Earlier this month, the election of independent Marshall Simien, Jr. to the Lake Charles mayoralty marked a curious outlier to recent success that Republicans and white candidates generally have had in Louisiana’s largest cities, and may flash a warning signal to them.
Simien defeated two-term incumbent Republican Nic Hunter in the May 3 runoff. While Hunter’s proportion of the vote barely increased from what he gathered in the Mar. 29 general election, Simien’s essentially corralled support from all others, making up more than an 18-percentage point gap. Hunter is white while Simien, who among other elected and appointed positions in government served a couple of terms on the City Council prior to a previous mayoral run in 2017, is black.
Until May, Republicans had hit their high-water mark in executive control of the ten most populated cities (in a trio of cases, consolidated with the parish) in the state. While New Orleans had a Democrat as mayor, all of Baton Rouge, Shreveport, Lafayette, St. George (newly a city with an elected mayor as of March), Lake Charles, Kenner and Bossier City – second through eighth in population – had Republican chief executives. Monroe had an independent and Alexandria a Democrat.
Somewhat related and interestingly, as of that time all of these cities, save New Orleans, had white mayors. This was the case even as Baton Rouge, Shreveport, Monroe, and Alexandria had majority black populations (Baton Rouge’s included parish residents not in other cities), all of whom have taken office within the past five years.
And Lake Charles, which had been the case as well in 2021 when Hunter easily won reelection and 2017 when Simien – running as a Democrat – barely missed the runoff and Hunter defeated another well-known area black politician in the runoff, Democrat state Rep. Wilford Carter, Sr. (then a retired judge). As is typical in Louisiana major cities, whites disproportionately register to vote compared to blacks (except in Orleans, where they tend to be more at parity), and in Lake Charles for the most recent elections white slightly outnumbered blacks in the electorate.

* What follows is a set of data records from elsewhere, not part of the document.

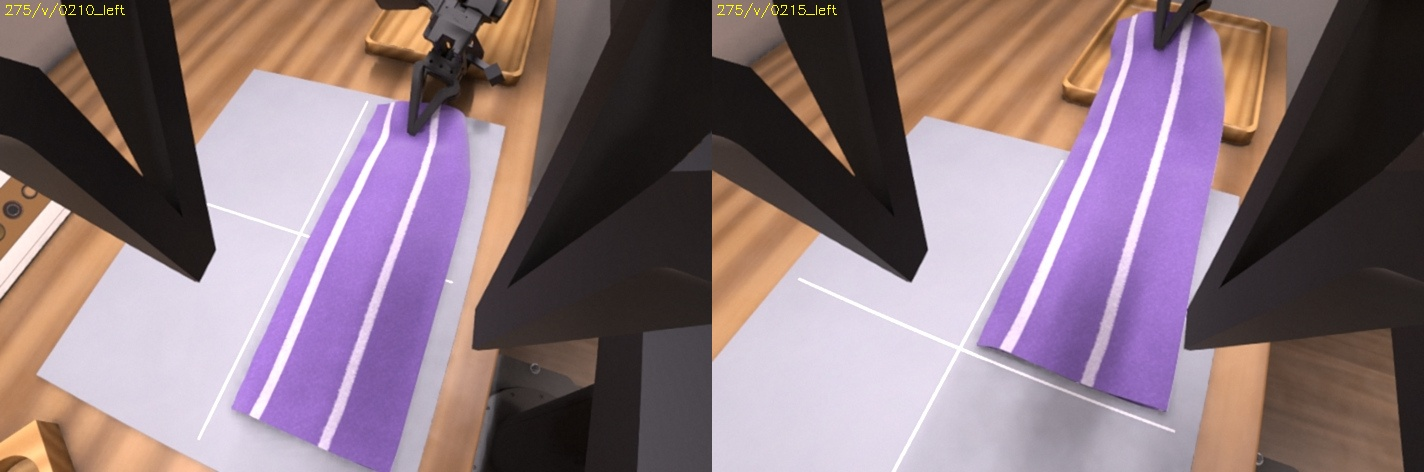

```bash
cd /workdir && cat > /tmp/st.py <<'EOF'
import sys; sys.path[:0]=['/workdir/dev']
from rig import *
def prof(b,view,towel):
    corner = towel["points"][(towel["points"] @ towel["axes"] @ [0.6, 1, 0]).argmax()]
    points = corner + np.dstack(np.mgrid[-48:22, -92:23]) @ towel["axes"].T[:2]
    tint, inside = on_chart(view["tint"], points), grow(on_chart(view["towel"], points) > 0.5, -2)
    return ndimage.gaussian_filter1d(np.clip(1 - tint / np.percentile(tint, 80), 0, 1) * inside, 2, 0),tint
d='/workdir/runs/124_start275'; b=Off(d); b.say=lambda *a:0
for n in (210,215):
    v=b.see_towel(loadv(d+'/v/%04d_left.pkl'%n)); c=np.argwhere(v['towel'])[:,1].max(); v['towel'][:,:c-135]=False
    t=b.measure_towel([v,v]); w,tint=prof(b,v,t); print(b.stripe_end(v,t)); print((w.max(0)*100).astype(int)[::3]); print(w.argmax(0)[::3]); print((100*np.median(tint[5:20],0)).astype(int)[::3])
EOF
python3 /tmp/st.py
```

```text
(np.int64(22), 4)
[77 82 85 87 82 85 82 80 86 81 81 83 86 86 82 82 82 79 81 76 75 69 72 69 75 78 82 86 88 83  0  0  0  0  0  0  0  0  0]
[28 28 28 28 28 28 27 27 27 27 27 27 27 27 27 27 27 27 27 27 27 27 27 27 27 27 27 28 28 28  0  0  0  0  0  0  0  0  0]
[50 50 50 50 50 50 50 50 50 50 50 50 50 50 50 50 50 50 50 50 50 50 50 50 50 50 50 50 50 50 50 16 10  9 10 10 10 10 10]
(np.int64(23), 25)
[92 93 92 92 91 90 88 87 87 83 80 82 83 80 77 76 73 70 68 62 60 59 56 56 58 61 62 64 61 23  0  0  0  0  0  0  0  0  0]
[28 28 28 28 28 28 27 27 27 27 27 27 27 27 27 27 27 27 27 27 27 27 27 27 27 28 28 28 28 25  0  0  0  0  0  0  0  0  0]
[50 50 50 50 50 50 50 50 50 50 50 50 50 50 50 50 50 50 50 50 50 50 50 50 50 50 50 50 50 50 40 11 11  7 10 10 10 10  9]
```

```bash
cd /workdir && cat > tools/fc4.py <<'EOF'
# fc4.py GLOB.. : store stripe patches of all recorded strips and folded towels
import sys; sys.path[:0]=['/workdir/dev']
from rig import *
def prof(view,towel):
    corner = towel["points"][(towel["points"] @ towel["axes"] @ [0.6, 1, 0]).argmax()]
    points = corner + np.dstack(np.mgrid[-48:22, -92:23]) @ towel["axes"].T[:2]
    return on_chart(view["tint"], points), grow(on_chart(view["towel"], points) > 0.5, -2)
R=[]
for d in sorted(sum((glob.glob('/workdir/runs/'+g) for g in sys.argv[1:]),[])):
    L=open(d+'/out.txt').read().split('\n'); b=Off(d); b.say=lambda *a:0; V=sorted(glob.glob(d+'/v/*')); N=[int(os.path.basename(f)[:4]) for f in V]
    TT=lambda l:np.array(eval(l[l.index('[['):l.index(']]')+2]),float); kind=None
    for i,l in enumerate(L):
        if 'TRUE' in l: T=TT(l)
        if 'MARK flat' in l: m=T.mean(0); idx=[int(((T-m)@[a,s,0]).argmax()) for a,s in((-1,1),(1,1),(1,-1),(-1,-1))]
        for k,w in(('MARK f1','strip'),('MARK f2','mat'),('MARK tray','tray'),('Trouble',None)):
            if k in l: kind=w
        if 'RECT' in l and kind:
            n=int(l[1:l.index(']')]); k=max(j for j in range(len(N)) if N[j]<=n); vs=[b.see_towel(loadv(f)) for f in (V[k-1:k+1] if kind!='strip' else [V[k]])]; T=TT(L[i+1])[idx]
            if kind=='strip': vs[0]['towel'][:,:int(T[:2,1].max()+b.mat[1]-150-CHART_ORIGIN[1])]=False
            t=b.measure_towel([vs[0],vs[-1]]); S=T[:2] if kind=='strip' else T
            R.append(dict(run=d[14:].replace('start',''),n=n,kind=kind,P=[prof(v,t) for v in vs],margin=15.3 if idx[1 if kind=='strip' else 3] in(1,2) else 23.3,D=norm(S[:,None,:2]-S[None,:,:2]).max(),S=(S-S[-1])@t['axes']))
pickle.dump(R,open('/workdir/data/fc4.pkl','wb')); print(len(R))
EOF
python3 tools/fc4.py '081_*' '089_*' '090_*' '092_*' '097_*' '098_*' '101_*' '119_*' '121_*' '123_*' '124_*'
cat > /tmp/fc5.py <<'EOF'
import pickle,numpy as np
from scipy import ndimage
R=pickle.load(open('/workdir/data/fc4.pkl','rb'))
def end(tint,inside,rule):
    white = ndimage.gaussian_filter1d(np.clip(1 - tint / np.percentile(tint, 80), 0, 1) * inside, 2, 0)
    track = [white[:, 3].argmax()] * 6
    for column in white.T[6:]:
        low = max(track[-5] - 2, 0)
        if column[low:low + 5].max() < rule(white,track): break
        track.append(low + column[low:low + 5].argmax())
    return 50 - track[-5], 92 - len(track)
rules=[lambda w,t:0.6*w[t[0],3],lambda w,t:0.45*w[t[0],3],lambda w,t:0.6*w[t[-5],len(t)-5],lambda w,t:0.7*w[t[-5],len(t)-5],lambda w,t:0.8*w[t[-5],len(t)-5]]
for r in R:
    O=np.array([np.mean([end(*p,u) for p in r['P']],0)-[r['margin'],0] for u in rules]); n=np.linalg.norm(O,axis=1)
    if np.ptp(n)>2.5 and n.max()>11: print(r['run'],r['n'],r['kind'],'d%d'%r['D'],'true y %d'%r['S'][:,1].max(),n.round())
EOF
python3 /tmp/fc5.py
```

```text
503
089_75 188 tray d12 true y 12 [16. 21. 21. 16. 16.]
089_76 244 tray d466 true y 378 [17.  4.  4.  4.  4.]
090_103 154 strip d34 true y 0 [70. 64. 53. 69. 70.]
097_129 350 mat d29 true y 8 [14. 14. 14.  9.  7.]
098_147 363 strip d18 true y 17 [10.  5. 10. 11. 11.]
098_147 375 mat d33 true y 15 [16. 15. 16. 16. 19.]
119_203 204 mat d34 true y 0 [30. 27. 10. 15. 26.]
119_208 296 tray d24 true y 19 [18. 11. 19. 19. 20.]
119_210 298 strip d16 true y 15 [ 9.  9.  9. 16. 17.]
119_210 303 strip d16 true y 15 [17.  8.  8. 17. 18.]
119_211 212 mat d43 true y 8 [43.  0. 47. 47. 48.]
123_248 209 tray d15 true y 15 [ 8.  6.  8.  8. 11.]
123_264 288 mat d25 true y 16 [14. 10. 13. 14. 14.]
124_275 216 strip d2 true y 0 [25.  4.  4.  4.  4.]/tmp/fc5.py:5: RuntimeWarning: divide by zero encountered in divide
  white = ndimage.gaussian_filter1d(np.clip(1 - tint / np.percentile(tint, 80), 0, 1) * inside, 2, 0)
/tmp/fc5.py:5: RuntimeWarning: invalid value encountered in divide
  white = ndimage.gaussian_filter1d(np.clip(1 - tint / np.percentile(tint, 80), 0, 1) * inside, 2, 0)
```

But the problem for Hunter was the timing especially of this contest. In recent years, voter dynamics have shifted where higher-stimulus contests disproportionately have turned out Republicans, and the Mar. 29 ballot had only statewide constitutional amendments on them besides local contests. This would cut turnout to nearly half of what it had been only months earlier for the presidential election. Worse, Democrats mobilized more effectively than Republicans in opposition of the amendments.
Hunter, and Lake Charles under his watch, had much going for him. After hitting a population high of around 78,000 in the 1970s, numbers slowly deteriorated so that it was around 71,000 by 2010. But by completion of Hunter’s first three years in office, it jumped to over 84,000 and induced an upswing in tax revenues. The city also under his leadership developed the strongest balance sheet of the state’s major cities, with a debt load substantially below all others even with the fastest population growth. (Contrast this with Bossier City, whose debt over the previous two decades spiraled out of control to end up several times per capita of Lake Charles’, even though it hardly grew in population.) Its property tax rate was at the bottom end of the state’s major cities and its sales tax rate was in line with those cities’ rates.
So, even though Hunter had perhaps the best growth record of mayor or a large city in the state, demography and outside issues worked against him. Simien, despite the label he ran under this time as a ploy to pick up unaware non-leftists – make no mistake, he espoused solidly liberal issue preferences some contrary to Hunter’s agenda that had brought development success and received a raft of endorsement from far left political figures and interest groups – was the Democrat in the race and black that would mobilize and attract disproportionately the majority black voters in the city.
In retrospect, Hunter lost the race when he didn’t win outright. Clearly differential turnout hurt him as white turnout barely exceeded black and Democrat turnout barely exceeded Republican, and the crucial group was white Democrats that in Louisiana have increasingly become supporters of leftist candidates (and will become more so now that closed primaries exist for federal and some state elections).
And, strangely, he may have been victim of his own successes, for unless an issue comes about that galvanizes a majority made complacent by economic success, they disproportionately tune out elections when they feel satisfied by conditions. By contrast, Simien rallied his black Democrat base by a redistributive pitch that majority black areas of the city had missed out on the city’s success. Runoff turnout hardly improved but highly disproportionately favored blacks, and even white Democrats turned out in higher proportions than did white Republicans.
In reviewing the white mayors who won in majority-black cities over the past five years, all prevailed in cities in decline with previous black mayors who had courted controversy in one form or another. Hunter’s position was different as the incumbent when the city became majority-black in population with no foil relative to previous recent city governance.
This may signal rough waters ahead for these mayors, in that they may have limits to the kind of turnarounds needed to convince voters of their reelections, if Hunter couldn’t do that with his considerable record. Then again, Monroe independent Friday Ellis improved on his electoral outcome with his reelection last year, so it’s not an impossible task. Shreveport and Alexandria election are first up to the plate next fall.